PRESERVED AMMONITE SIPHUNCLE STRUCTURES FROM THE LOWER MOWRY FORMATION, WARM SPRINGS RANCH, HOT SPRINGS COUNTY, WYOMING


WAHL, William R., Paleontology, BigHorn Basin Foundation, 110 Carter Ranch RD, Thermopolis, WY 82443, wwahl2@aol.com

Siphuncle structures and internal features of Neogastroplites americanus ? from the Mowry Formation (Lower Cretaceous, Albian) are recorded for the first time. The extraordinary preservation of an organic structure as carbon film allows observation of the tube-like structures in these ammonites.

WDC-Ms-101 and WDC-Ms-102 were collected as flattened, compressed specimens with imperfectly preserved phragmacones. The nodes on the shell surface may have caused a clustering of at least two specimens during deposition. Shell material was missing via the dissolution of argonitic shell. Limited internal and external molds of ornamentation can be observed in the fine-grained matrix, though suture lines cannot be noted. Preservation of individual septum distance is not recorded. The crop and soft body was preserved internally and the aptychi were noted external to the body chamber.

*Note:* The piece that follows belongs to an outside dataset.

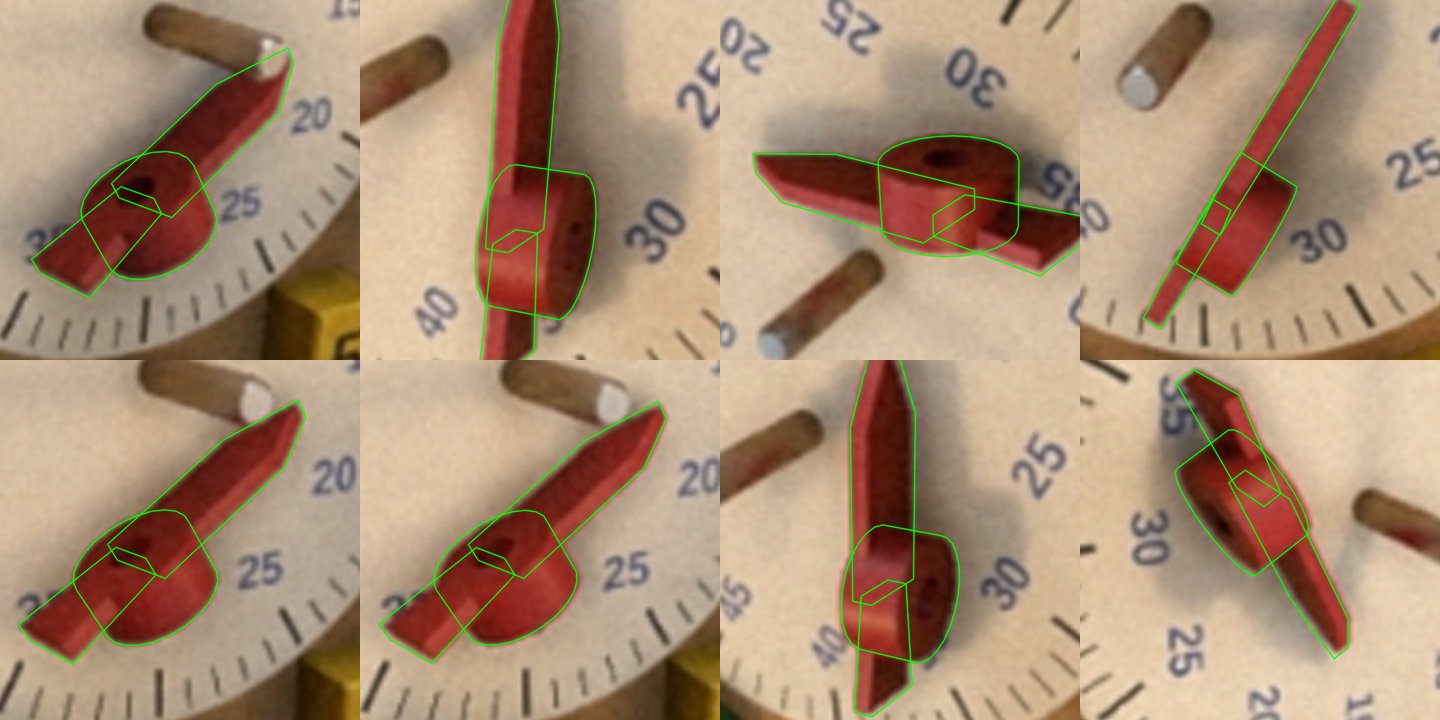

As a taphofacies, the Lower Mowry Shales of Central Natrona County and the Southern Bighorn Basin consists of plated and laminated fissle shale formed from offshore mud and the fabric is rarely destroyed by bioturbation. Specimens were collected in organic sparse marlstones with iron-stone surfaces and record a lack of scavenging and major diagenetic changes post-deposition. Slow deposition compaction in fine-grained shale caused the ejection of the aptychi which were deposited with a symmetrical hinge surface exposed.

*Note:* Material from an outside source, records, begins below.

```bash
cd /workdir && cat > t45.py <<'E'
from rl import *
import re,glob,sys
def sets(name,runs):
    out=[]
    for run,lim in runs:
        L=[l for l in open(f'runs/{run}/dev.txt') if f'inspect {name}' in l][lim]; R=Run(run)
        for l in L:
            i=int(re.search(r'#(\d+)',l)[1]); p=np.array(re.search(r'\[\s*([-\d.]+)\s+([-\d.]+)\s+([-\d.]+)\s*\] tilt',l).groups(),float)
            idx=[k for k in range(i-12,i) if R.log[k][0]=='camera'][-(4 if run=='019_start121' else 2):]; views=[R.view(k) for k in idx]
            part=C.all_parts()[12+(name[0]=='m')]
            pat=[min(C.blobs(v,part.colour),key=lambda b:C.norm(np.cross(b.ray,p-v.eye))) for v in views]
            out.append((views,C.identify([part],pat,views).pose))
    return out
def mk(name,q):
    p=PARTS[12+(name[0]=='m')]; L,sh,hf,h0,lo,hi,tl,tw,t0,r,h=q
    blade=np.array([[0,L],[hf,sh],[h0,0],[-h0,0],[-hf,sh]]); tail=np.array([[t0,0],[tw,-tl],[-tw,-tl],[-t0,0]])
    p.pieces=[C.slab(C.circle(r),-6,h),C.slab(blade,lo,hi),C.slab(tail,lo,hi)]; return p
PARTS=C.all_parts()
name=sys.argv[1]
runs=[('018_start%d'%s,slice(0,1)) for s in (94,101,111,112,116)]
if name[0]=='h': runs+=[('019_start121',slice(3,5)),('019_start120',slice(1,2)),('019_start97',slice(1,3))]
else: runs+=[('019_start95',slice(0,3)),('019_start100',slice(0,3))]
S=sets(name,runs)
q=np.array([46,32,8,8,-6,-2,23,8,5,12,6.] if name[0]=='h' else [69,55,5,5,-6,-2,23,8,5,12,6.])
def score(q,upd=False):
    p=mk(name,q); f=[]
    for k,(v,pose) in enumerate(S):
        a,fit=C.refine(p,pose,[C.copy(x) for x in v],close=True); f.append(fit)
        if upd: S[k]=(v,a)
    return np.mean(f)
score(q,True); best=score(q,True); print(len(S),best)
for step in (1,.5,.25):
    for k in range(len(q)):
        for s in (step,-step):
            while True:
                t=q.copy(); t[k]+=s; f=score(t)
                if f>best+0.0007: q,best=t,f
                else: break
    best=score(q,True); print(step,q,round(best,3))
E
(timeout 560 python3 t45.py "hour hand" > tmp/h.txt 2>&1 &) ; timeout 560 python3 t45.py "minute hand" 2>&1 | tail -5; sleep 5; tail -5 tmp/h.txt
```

The chemical dissolution of the shell and compaction with retention of detail of internal structure warrants a more detailed description. The organic carbon content of the Lower Mowry Shale was at its lowest with direction of thinning beds. Damages to the siphuncle surfaces and disjointing are not noted. Depositional environments associated with the sea varied, but the result of similar pathways to preservation suggests more material would be found in detailed collection. Also, trace chemical analysis of preserved content may aid studies of the siphuncle of recent nautilids.